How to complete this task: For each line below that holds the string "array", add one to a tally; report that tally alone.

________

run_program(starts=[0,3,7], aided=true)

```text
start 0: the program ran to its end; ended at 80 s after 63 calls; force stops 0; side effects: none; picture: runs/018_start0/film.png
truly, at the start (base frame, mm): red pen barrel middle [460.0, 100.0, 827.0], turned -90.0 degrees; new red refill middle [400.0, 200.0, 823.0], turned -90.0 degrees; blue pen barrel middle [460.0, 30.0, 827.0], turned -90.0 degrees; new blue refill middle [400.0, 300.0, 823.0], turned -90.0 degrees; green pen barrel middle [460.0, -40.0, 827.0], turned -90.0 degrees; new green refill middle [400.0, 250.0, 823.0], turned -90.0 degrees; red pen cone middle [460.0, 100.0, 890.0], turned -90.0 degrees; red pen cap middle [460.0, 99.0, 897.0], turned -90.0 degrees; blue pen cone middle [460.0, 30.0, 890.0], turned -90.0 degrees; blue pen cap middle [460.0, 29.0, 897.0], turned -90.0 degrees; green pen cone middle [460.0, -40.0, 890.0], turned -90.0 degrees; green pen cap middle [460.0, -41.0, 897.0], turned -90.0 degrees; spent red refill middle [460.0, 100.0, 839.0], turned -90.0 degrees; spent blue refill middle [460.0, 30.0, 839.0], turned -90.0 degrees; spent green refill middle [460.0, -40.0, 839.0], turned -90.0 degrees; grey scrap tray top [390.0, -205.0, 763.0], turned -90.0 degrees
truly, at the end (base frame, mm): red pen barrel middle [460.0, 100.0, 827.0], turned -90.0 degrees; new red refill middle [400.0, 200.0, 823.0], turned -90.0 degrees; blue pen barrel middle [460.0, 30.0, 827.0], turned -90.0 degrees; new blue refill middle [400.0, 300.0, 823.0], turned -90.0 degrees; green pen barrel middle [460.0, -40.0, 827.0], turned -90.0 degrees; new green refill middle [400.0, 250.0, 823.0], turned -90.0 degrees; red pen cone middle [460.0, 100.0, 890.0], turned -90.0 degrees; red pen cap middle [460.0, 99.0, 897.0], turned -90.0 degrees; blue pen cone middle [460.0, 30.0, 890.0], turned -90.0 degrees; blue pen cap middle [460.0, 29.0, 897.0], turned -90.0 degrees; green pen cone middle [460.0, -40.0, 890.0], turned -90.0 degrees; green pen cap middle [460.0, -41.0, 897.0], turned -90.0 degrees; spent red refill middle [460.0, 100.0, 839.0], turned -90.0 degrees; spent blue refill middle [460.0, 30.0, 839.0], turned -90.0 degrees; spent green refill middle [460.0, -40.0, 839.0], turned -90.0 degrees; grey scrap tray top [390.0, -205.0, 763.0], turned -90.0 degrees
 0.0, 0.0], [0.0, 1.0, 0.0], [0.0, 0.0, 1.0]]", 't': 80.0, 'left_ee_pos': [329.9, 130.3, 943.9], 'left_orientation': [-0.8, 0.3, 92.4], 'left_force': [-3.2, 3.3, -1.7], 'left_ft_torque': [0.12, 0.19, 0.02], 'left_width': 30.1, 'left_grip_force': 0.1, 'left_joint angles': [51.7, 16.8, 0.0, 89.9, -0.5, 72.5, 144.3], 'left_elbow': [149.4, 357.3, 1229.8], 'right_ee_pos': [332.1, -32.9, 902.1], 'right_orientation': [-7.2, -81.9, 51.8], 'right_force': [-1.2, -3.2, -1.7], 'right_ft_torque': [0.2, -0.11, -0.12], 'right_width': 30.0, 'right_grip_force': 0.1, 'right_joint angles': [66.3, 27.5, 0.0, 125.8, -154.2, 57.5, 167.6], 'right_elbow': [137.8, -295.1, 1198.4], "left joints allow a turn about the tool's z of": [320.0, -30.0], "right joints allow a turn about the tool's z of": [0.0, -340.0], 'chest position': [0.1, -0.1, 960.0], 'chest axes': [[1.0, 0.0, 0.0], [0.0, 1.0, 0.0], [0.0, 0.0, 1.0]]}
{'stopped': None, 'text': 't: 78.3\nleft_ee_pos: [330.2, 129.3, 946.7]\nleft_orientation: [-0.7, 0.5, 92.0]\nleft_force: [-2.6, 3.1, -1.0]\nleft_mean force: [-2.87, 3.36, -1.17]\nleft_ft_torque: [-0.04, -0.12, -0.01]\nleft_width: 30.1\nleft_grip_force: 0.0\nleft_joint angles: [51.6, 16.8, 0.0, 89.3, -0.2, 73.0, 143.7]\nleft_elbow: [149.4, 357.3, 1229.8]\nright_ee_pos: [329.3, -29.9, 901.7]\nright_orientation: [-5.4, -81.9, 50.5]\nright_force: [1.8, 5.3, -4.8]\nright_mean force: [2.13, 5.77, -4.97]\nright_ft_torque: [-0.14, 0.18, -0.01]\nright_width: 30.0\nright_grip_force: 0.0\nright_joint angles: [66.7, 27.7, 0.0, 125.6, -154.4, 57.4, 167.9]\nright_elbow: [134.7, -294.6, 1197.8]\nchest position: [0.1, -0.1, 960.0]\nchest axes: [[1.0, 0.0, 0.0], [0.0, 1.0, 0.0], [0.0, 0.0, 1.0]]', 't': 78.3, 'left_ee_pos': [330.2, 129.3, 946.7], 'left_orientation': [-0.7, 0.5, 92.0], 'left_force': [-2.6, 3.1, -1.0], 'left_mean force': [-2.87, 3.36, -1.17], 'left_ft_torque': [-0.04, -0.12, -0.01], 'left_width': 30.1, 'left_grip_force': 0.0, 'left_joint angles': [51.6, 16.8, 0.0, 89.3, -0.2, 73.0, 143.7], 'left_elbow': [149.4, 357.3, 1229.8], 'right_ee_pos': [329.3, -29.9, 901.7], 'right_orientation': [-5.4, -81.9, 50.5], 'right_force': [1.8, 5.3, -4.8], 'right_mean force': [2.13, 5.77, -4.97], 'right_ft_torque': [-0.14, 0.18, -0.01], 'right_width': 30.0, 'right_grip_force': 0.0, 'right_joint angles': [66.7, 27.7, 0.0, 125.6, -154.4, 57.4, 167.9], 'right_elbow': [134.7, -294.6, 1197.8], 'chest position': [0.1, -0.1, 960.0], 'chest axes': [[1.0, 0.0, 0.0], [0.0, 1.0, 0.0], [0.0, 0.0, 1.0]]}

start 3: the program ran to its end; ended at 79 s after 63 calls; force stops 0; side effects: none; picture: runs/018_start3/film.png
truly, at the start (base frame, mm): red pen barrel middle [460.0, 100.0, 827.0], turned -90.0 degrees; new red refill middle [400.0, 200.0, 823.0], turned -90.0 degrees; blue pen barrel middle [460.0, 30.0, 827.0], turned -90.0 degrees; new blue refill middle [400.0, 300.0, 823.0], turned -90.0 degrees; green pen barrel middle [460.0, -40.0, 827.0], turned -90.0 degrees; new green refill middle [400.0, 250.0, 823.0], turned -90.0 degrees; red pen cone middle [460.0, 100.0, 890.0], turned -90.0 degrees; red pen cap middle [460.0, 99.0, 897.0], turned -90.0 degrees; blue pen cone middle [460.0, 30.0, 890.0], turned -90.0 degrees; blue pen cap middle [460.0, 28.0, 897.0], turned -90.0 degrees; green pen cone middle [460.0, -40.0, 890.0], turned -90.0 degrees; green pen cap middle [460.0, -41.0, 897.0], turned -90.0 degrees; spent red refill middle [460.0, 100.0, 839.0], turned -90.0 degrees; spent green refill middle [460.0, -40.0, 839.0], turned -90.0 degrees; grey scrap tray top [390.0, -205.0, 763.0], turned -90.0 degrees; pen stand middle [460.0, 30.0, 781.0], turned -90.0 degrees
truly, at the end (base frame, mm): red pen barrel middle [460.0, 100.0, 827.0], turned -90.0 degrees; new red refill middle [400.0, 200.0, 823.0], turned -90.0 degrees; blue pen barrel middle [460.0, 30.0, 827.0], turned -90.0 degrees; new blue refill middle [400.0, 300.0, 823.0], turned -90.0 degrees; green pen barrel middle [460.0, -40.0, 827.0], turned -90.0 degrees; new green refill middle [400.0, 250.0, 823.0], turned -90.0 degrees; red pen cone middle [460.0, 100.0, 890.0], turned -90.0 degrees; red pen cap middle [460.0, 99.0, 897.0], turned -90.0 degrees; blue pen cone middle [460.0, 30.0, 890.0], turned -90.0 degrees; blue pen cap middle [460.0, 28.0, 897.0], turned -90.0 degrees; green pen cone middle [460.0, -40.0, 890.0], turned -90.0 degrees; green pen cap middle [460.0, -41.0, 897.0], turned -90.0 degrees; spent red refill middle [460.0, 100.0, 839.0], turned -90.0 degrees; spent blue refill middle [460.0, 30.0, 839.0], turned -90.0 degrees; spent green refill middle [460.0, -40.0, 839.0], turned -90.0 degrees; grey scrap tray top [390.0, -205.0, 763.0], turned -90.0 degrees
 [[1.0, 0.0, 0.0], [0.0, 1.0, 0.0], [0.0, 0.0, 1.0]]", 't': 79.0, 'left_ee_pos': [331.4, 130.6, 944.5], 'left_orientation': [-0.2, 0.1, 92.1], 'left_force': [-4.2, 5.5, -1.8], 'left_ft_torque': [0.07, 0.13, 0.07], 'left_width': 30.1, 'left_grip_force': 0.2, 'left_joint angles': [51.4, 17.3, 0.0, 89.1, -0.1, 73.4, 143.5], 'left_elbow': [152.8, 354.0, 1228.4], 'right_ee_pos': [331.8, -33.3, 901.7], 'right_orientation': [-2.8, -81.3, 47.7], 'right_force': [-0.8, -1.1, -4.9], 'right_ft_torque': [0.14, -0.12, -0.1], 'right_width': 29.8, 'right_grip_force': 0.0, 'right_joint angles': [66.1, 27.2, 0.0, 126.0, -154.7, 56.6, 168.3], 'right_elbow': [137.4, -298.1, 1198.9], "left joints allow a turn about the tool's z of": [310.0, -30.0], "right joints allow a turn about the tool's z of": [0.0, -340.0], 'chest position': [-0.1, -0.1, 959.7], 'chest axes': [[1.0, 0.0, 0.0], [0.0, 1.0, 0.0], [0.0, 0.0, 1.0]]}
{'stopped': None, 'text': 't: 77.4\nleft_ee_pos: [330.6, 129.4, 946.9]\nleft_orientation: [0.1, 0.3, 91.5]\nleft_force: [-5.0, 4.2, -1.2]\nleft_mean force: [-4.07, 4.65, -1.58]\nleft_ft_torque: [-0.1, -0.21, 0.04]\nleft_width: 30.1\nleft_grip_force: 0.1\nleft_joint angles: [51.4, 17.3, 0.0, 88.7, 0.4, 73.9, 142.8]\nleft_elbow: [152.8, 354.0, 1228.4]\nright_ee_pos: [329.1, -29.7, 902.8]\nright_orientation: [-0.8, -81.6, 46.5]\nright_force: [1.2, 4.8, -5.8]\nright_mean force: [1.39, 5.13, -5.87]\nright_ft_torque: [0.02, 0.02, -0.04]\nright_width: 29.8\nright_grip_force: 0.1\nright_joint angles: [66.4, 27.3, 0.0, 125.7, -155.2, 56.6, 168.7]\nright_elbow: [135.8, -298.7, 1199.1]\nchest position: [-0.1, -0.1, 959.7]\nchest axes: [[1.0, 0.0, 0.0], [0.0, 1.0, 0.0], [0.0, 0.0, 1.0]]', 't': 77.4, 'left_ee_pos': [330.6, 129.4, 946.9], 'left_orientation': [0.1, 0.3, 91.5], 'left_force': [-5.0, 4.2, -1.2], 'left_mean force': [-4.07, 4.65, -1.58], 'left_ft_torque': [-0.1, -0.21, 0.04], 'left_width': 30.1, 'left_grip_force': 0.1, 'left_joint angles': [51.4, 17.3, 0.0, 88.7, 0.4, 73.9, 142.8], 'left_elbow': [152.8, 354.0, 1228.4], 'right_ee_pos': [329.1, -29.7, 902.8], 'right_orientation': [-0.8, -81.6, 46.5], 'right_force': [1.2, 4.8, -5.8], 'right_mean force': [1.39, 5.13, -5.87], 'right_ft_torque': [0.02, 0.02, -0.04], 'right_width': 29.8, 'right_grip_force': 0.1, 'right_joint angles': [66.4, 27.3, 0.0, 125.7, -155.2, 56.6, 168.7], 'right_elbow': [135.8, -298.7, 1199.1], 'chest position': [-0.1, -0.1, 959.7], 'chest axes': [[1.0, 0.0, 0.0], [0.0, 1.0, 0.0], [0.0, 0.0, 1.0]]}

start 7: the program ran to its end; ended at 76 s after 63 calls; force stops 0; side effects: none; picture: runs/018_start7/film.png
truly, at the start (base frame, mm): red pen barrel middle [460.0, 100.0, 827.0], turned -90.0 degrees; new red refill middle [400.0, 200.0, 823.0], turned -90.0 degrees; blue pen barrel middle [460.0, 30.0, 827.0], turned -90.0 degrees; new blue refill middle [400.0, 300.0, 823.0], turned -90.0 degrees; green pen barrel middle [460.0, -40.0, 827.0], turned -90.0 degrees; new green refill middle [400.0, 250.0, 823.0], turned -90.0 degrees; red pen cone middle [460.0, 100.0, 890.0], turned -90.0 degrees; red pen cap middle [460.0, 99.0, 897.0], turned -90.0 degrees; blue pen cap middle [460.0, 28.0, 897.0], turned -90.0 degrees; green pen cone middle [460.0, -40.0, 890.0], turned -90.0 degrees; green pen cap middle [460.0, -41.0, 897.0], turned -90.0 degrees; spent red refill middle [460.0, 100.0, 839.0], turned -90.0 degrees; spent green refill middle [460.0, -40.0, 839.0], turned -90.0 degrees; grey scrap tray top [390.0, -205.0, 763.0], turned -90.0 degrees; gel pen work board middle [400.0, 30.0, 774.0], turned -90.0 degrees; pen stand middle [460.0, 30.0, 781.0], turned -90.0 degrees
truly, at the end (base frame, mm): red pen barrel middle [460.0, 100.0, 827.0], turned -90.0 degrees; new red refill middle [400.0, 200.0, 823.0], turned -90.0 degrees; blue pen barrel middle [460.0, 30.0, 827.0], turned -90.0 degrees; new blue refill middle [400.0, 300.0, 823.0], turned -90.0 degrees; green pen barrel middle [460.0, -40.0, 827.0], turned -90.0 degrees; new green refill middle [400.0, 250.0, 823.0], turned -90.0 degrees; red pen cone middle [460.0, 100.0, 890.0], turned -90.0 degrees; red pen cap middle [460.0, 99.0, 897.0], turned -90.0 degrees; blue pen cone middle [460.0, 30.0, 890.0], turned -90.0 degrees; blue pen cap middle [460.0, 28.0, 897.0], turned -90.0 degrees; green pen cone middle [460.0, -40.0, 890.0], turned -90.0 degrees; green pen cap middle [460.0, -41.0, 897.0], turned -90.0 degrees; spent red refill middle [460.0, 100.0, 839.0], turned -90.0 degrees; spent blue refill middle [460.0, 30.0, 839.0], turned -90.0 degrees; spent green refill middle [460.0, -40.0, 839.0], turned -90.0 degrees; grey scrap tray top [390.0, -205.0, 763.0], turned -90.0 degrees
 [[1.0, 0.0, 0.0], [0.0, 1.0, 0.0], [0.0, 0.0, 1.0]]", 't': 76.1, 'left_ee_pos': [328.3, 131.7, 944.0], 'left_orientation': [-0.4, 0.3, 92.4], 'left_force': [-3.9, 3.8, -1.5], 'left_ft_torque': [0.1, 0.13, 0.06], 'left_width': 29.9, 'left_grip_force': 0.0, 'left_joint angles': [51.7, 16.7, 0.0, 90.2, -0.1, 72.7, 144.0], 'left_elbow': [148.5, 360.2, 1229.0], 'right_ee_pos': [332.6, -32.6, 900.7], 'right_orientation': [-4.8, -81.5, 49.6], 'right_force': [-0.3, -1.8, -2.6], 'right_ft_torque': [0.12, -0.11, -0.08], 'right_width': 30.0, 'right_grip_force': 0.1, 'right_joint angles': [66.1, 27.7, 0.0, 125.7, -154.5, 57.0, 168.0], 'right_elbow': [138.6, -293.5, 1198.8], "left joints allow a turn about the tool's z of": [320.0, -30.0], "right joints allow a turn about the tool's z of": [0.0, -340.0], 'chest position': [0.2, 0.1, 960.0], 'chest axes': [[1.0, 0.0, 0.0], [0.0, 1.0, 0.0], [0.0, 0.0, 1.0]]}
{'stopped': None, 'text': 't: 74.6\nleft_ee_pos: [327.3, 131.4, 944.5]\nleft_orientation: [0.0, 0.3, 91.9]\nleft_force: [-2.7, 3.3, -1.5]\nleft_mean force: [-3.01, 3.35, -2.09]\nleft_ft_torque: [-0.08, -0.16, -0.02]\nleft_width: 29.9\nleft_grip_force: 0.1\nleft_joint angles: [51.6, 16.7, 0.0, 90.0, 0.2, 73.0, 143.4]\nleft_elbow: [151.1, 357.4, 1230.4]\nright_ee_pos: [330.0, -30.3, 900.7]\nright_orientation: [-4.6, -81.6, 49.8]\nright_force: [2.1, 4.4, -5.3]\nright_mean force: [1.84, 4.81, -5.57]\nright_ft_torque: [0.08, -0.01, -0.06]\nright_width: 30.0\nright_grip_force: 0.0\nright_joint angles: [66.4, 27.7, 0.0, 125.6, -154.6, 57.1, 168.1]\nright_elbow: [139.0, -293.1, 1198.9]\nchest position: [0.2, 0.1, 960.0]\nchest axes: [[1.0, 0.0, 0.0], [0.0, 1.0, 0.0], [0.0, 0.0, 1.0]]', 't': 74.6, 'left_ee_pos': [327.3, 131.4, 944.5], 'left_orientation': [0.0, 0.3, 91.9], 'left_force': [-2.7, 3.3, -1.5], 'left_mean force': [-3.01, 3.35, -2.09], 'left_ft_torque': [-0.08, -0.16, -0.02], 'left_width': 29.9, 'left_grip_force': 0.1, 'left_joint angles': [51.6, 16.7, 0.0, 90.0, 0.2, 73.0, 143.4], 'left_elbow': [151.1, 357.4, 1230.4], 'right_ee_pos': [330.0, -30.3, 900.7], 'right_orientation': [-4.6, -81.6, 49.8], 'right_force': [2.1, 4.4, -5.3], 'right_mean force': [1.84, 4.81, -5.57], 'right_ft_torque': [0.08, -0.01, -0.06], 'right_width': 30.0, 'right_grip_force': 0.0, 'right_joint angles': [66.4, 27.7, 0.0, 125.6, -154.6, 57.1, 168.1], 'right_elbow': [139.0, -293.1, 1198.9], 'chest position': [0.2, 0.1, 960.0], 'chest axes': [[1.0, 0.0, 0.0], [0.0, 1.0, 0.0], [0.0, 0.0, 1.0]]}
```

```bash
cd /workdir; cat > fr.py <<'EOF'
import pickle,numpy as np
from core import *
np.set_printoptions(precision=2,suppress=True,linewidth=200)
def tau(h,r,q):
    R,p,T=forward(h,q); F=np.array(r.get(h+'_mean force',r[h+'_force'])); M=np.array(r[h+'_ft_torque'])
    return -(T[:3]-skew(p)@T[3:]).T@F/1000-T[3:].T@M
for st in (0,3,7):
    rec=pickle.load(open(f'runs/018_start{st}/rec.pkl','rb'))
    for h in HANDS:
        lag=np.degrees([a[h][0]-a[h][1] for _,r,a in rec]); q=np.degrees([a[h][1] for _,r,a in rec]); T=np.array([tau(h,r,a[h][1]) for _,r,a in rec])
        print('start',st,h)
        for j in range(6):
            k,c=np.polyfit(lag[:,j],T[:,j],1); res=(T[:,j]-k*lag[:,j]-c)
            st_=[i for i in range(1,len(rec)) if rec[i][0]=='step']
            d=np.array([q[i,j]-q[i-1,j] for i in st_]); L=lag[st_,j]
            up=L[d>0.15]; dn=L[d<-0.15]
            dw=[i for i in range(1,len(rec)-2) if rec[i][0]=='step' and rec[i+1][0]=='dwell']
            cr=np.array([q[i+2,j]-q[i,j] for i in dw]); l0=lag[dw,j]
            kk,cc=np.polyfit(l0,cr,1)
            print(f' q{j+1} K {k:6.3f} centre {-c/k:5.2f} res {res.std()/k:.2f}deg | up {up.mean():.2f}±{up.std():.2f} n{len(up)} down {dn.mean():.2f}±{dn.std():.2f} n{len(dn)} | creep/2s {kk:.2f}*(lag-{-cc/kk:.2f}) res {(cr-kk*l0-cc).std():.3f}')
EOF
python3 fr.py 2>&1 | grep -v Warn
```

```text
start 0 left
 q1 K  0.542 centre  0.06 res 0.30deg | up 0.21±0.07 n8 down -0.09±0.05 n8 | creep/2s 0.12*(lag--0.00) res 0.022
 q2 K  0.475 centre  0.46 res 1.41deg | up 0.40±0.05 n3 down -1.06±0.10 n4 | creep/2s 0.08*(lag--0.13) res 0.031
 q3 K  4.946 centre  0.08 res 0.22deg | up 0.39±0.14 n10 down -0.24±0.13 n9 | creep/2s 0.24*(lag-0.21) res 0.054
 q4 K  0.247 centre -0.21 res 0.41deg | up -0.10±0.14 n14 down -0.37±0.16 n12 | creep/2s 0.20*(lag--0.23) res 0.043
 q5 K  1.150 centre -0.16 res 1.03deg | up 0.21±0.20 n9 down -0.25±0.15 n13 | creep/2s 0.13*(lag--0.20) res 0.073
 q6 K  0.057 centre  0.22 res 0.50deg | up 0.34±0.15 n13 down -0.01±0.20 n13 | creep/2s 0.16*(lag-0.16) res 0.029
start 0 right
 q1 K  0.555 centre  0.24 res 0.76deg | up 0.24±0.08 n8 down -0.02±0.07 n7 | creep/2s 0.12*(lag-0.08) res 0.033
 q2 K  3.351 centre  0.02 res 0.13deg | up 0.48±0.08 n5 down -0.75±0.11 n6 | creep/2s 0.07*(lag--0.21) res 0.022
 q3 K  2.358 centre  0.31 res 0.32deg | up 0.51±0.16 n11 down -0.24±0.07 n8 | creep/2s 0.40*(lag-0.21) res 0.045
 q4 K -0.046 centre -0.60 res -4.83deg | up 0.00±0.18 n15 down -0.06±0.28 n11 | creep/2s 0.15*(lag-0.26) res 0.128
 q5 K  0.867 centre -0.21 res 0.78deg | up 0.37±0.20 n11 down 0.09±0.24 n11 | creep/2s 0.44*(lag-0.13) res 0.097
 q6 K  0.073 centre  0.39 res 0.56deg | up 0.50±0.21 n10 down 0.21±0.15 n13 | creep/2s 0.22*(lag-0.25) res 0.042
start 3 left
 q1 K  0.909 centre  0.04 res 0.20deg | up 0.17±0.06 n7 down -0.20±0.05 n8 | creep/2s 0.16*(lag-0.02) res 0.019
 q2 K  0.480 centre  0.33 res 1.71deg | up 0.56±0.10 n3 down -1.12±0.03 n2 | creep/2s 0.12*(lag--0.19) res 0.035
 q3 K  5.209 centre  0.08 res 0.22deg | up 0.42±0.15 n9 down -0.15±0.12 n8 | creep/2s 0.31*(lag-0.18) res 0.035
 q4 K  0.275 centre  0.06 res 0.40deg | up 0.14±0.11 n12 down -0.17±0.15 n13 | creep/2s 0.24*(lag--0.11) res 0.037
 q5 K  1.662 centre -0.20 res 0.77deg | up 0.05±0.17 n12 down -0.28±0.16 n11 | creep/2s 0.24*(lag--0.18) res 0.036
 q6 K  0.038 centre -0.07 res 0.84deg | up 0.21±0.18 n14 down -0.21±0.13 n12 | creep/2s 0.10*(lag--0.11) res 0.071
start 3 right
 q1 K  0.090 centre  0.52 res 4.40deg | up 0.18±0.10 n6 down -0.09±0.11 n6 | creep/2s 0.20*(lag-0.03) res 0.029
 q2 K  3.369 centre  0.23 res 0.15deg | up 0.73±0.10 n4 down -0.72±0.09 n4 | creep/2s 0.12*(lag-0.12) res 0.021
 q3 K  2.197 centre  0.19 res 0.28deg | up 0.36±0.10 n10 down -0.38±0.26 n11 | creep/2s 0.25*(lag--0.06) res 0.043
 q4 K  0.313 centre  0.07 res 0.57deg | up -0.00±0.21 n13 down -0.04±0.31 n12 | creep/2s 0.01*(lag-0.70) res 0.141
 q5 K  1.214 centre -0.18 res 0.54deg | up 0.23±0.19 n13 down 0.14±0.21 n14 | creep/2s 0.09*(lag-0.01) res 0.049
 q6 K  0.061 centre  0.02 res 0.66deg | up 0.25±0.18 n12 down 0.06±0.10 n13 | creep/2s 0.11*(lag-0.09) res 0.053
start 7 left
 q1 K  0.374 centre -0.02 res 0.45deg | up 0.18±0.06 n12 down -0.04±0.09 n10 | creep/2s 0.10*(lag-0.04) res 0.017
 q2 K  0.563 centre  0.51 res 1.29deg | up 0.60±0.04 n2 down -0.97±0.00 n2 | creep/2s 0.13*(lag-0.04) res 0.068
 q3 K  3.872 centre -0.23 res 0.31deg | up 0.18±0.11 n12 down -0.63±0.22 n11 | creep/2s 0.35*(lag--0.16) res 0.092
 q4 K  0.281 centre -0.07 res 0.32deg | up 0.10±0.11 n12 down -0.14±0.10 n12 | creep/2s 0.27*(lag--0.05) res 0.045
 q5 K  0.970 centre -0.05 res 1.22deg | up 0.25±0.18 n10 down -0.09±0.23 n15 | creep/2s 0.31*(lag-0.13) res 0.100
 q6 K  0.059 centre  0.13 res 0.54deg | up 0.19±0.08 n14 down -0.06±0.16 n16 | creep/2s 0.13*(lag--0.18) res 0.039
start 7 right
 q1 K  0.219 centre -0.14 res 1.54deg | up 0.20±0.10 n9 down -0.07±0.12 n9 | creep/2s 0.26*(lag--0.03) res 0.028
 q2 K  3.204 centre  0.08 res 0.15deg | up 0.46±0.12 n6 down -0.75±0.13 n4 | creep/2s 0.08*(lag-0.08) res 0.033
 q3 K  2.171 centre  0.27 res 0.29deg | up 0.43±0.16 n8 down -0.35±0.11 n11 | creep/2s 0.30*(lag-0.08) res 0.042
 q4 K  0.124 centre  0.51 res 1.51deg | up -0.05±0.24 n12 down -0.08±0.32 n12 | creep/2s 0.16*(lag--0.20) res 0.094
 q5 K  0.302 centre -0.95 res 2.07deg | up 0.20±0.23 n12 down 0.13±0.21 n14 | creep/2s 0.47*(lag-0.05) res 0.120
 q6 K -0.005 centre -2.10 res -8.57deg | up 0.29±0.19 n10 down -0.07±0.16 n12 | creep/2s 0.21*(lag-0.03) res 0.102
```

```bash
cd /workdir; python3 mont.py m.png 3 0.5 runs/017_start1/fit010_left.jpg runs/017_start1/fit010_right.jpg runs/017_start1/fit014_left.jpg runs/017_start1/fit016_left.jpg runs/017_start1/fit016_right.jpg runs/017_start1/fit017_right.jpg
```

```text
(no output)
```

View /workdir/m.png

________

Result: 4